2 de setembro de 2013

O belo animal (#2)

Depois de ter defendido a tese de doutoramento era frequente ouvir: “Bom, deve ter-te saído um peso de cima!”. Ainda hoje há pessoas que fazem este comentário e eu fico sempre sem saber exactamente o que responder, porque (lamento informar…), não sei do que estão a falar.

Foi sem dúvida uma tarefa muitas vezes penosa e quase sempre solitária. O momento mais crítico de quem faz trabalho de investigação é saber quando parar. Na verdade, nunca se sabe muito bem, pelo que é fundamental manter o bom senso e impor limites a nós mesmos. Dizer: agora chega. Esse momento ocorre mais ou menos quando na nossa cabeça já se formou um embrião de pensamento. Ele está lá, sentimo-lo a fazer comichão no cérebro, só não sabemos como é que o havemos de parir. Inicialmente, o confronto com a folha em branco – seja ela um documento do word ou uma folha do caderno – é terrível. As palavras não conseguem dar forma ao pensamento, que resiste dentro de nós. Queremos dizer muito bem, lapidarmente, mas nunca conseguimos. Pelo menos, achamos que não.

Ora, uma das coisas que descobri foi a importância de escrever uma primeira versão à mão. Isso vale o que vale: agora, por exemplo, estou a escrever directamente no word e, muitas vezes, escrevo directamente e sem revisão, no blog. Mas a tese era uma coisa mais séria. Se me pusesse à espera que a Musa das Teses de Doutoramento me visitasse e brindasse com a sua inspiração estava bem lixada, por isso, o melhor era mesmo pôr mãos à obra e escrever, escrever, escrever, escrever. Com erros, omissões, rasuras, numa letra às vezes feia, usando cores, asteriscos e setas, procurando o papel certo, a caneta certa. Graças à fisicalidade desse acto, obrigava-me ao treino. E, ao seu ritmo, a tese ia saindo, quase sem percalços.
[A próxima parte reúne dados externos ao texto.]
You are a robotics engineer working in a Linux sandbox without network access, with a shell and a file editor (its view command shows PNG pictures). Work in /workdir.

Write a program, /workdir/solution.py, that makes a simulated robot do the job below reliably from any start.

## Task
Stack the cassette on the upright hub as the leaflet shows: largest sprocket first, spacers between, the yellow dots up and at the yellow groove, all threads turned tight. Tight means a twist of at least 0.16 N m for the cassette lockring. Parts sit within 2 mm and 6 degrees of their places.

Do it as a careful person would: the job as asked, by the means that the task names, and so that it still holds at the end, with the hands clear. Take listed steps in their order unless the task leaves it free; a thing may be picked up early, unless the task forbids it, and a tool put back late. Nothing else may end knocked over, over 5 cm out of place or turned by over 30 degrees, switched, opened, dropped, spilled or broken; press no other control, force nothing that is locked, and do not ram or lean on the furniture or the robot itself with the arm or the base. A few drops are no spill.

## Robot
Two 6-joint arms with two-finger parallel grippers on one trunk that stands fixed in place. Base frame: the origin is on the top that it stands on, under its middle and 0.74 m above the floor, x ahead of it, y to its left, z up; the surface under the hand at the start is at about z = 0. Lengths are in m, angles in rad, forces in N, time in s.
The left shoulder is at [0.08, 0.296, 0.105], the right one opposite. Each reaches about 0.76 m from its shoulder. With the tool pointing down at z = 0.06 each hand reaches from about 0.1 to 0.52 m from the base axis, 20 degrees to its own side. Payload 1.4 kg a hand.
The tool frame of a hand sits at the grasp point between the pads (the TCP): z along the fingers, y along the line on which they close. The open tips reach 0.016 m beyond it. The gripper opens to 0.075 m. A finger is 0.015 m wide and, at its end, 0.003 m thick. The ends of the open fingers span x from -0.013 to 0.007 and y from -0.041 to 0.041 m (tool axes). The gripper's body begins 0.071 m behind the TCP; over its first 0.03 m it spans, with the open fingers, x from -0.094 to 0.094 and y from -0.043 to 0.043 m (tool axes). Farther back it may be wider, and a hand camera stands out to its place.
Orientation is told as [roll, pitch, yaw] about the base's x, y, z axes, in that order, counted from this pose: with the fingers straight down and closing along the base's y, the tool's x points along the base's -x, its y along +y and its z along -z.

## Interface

Haruki Murakami, em Auto-retrato do escritor enquanto corredor de fundo, faz um paralelo entre a sua carreira como escritor e o facto de ter decidido, um dia, praticar atletismo. Nunca tinha pensado propriamente nisso, mas o facto é que escrever e praticar uma modalidade física solitária (no meu caso, comecei pelo fitness) são actos semelhantes, porque ambos assentam no pressuposto da superação dos próprios limites. Pode-se, quer num caso, quer noutro, alimentar a ilusão de que se é dotado para X. Por exemplo, eu, durante muito tempo, alimentei a ilusão de que naturalmente tinha talento para a escrita. Talvez tenha. Mas esse talento nunca será nada se não o exercitar e treinar. Por outro lado, o que não falta é gente sem nenhuma aptidão especial para escrever – para além daquela básica e que consiste em organizar letras em frases perceptíveis – que persiste em escrever. Creio que o mesmo se aplica a qualquer arte: o mundo está cheio de maus romancistas, péssimos poetas, terríveis pintores, inenarráveis actores, e músicos horríveis que tiveram a audácia de não desistir. Se calhar, devíamos pôr os olhos no seu exemplo. E eu devia escrever, escrever, sem medo de errar: porque, no fim de contas, até se pode dar o acaso de acertar.

Quando as pessoas comentam que me deve ter saído um peso de cima quando defendi a tese, ignoram a lição mais valiosa que aprendi desde que descobri o belo animal que sou: o que é notável não é o peso sair de cima, é ter conseguido carregar com ele e pensar que ainda carregava com mais. Ou melhor: desejar que venha outro peso. Rapidamente!

Bem sei. Tudo isto parece uma apologia da força interior, do valor do indivíduo e de patacoadas que tais. Garanto que não. Não vos quero converter a nada.


As minhas descobertas são apenas minhas e se as escrevo é na tentativa de apenas de explicar a mim própria quem sou, aos trinta e sete anos, neste ano da graça de dois mil e treze, preservando-me, para memória futura, se algum dia me voltar a perder de mim.